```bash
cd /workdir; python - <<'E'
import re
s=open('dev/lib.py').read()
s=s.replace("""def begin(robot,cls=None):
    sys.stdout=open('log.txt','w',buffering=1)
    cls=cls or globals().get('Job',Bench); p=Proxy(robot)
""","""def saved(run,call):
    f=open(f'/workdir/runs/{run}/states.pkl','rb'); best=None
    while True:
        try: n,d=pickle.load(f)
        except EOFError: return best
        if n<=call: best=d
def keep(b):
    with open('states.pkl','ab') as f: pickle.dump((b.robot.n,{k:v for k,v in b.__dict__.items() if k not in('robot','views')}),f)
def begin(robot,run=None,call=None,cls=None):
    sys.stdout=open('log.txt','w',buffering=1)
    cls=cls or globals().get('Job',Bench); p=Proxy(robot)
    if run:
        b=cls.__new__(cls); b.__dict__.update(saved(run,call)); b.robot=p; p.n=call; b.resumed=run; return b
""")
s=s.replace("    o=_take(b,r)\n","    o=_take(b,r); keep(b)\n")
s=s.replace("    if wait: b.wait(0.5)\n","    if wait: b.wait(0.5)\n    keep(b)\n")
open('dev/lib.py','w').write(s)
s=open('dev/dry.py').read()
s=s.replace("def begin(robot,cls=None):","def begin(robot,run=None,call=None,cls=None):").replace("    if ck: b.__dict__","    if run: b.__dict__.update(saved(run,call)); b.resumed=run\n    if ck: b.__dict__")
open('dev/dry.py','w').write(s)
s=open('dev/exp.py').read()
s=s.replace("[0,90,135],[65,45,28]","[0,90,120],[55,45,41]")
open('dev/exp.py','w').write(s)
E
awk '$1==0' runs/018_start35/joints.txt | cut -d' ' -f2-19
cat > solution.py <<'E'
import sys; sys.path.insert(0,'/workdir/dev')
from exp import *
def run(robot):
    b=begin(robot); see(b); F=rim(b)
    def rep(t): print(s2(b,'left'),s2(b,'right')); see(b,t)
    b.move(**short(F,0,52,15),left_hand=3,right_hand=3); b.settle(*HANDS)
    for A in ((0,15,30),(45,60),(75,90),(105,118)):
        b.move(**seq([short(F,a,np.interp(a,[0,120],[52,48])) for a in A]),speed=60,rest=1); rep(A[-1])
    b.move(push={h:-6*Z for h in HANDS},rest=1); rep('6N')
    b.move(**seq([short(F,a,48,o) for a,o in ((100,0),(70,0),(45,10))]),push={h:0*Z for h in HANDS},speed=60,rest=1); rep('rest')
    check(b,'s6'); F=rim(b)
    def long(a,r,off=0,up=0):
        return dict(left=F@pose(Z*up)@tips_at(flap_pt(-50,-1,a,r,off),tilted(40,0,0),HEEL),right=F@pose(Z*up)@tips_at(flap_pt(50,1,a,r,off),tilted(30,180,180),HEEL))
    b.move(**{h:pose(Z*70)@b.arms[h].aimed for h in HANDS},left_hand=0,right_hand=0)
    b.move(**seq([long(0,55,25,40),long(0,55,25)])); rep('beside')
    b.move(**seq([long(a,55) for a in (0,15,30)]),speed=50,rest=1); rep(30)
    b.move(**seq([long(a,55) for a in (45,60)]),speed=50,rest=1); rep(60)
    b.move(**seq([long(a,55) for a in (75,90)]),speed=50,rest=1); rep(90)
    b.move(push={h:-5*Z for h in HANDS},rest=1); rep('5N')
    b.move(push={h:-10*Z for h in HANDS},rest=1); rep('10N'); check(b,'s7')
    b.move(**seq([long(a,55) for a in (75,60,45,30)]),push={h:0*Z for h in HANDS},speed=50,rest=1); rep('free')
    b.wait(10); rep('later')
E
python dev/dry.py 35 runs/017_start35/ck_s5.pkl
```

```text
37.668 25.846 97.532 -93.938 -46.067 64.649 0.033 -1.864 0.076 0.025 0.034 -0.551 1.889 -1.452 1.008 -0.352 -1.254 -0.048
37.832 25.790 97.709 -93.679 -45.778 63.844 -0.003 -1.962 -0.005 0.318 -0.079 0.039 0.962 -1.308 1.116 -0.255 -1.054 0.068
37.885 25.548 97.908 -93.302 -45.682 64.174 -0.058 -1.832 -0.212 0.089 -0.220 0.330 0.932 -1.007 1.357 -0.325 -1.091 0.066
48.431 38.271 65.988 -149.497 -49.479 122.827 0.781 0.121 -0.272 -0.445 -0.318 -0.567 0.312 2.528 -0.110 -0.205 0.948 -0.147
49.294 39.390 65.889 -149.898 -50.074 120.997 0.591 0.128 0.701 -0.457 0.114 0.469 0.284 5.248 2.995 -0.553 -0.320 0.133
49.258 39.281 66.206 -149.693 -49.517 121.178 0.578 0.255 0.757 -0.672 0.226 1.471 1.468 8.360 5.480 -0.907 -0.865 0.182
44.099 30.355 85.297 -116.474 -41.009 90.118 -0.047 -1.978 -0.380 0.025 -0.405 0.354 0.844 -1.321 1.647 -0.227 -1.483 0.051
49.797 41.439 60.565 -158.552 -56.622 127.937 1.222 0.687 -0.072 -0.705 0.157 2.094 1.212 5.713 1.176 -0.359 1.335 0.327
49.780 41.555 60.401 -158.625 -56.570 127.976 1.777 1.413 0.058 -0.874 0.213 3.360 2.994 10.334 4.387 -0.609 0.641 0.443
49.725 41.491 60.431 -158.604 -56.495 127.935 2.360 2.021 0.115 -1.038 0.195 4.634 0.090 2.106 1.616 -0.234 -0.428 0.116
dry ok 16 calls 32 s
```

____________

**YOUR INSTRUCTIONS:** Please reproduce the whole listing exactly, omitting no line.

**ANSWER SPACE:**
```bash
cd /workdir; python - <<'E'
import re
s=open('dev/lib.py').read()
s=s.replace("""def begin(robot,cls=None):
    sys.stdout=open('log.txt','w',buffering=1)
    cls=cls or globals().get('Job',Bench); p=Proxy(robot)
""","""def saved(run,call):
    f=open(f'/workdir/runs/{run}/states.pkl','rb'); best=None
    while True:
        try: n,d=pickle.load(f)
        except EOFError: return best
        if n<=call: best=d
def keep(b):
    with open('states.pkl','ab') as f: pickle.dump((b.robot.n,{k:v for k,v in b.__dict__.items() if k not in('robot','views')}),f)
def begin(robot,run=None,call=None,cls=None):
    sys.stdout=open('log.txt','w',buffering=1)
    cls=cls or globals().get('Job',Bench); p=Proxy(robot)
    if run:
        b=cls.__new__(cls); b.__dict__.update(saved(run,call)); b.robot=p; p.n=call; b.resumed=run; return b
""")
s=s.replace("    o=_take(b,r)\n","    o=_take(b,r); keep(b)\n")
s=s.replace("    if wait: b.wait(0.5)\n","    if wait: b.wait(0.5)\n    keep(b)\n")
open('dev/lib.py','w').write(s)
s=open('dev/dry.py').read()
s=s.replace("def begin(robot,cls=None):","def begin(robot,run=None,call=None,cls=None):").replace("    if ck: b.__dict__","    if run: b.__dict__.update(saved(run,call)); b.resumed=run\n    if ck: b.__dict__")
open('dev/dry.py','w').write(s)
s=open('dev/exp.py').read()
s=s.replace("[0,90,135],[65,45,28]","[0,90,120],[55,45,41]")
open('dev/exp.py','w').write(s)
E
awk '$1==0' runs/018_start35/joints.txt | cut -d' ' -f2-19
cat > solution.py <<'E'
import sys; sys.path.insert(0,'/workdir/dev')
from exp import *
def run(robot):
    b=begin(robot); see(b); F=rim(b)
    def rep(t): print(s2(b,'left'),s2(b,'right')); see(b,t)
    b.move(**short(F,0,52,15),left_hand=3,right_hand=3); b.settle(*HANDS)
    for A in ((0,15,30),(45,60),(75,90),(105,118)):
        b.move(**seq([short(F,a,np.interp(a,[0,120],[52,48])) for a in A]),speed=60,rest=1); rep(A[-1])
    b.move(push={h:-6*Z for h in HANDS},rest=1); rep('6N')
    b.move(**seq([short(F,a,48,o) for a,o in ((100,0),(70,0),(45,10))]),push={h:0*Z for h in HANDS},speed=60,rest=1); rep('rest')
    check(b,'s6'); F=rim(b)
    def long(a,r,off=0,up=0):
        return dict(left=F@pose(Z*up)@tips_at(flap_pt(-50,-1,a,r,off),tilted(40,0,0),HEEL),right=F@pose(Z*up)@tips_at(flap_pt(50,1,a,r,off),tilted(30,180,180),HEEL))
    b.move(**{h:pose(Z*70)@b.arms[h].aimed for h in HANDS},left_hand=0,right_hand=0)
    b.move(**seq([long(0,55,25,40),long(0,55,25)])); rep('beside')
    b.move(**seq([long(a,55) for a in (0,15,30)]),speed=50,rest=1); rep(30)
    b.move(**seq([long(a,55) for a in (45,60)]),speed=50,rest=1); rep(60)
    b.move(**seq([long(a,55) for a in (75,90)]),speed=50,rest=1); rep(90)
    b.move(push={h:-5*Z for h in HANDS},rest=1); rep('5N')
    b.move(push={h:-10*Z for h in HANDS},rest=1); rep('10N'); check(b,'s7')
    b.move(**seq([long(a,55) for a in (75,60,45,30)]),push={h:0*Z for h in HANDS},speed=50,rest=1); rep('free')
    b.wait(10); rep('later')
E
python dev/dry.py 35 runs/017_start35/ck_s5.pkl
```

```text
37.668 25.846 97.532 -93.938 -46.067 64.649 0.033 -1.864 0.076 0.025 0.034 -0.551 1.889 -1.452 1.008 -0.352 -1.254 -0.048
37.832 25.790 97.709 -93.679 -45.778 63.844 -0.003 -1.962 -0.005 0.318 -0.079 0.039 0.962 -1.308 1.116 -0.255 -1.054 0.068
37.885 25.548 97.908 -93.302 -45.682 64.174 -0.058 -1.832 -0.212 0.089 -0.220 0.330 0.932 -1.007 1.357 -0.325 -1.091 0.066
48.431 38.271 65.988 -149.497 -49.479 122.827 0.781 0.121 -0.272 -0.445 -0.318 -0.567 0.312 2.528 -0.110 -0.205 0.948 -0.147
49.294 39.390 65.889 -149.898 -50.074 120.997 0.591 0.128 0.701 -0.457 0.114 0.469 0.284 5.248 2.995 -0.553 -0.320 0.133
49.258 39.281 66.206 -149.693 -49.517 121.178 0.578 0.255 0.757 -0.672 0.226 1.471 1.468 8.360 5.480 -0.907 -0.865 0.182
44.099 30.355 85.297 -116.474 -41.009 90.118 -0.047 -1.978 -0.380 0.025 -0.405 0.354 0.844 -1.321 1.647 -0.227 -1.483 0.051
49.797 41.439 60.565 -158.552 -56.622 127.937 1.222 0.687 -0.072 -0.705 0.157 2.094 1.212 5.713 1.176 -0.359 1.335 0.327
49.780 41.555 60.401 -158.625 -56.570 127.976 1.777 1.413 0.058 -0.874 0.213 3.360 2.994 10.334 4.387 -0.609 0.641 0.443
49.725 41.491 60.431 -158.604 -56.495 127.935 2.360 2.021 0.115 -1.038 0.195 4.634 0.090 2.106 1.616 -0.234 -0.428 0.116
dry ok 16 calls 32 s
```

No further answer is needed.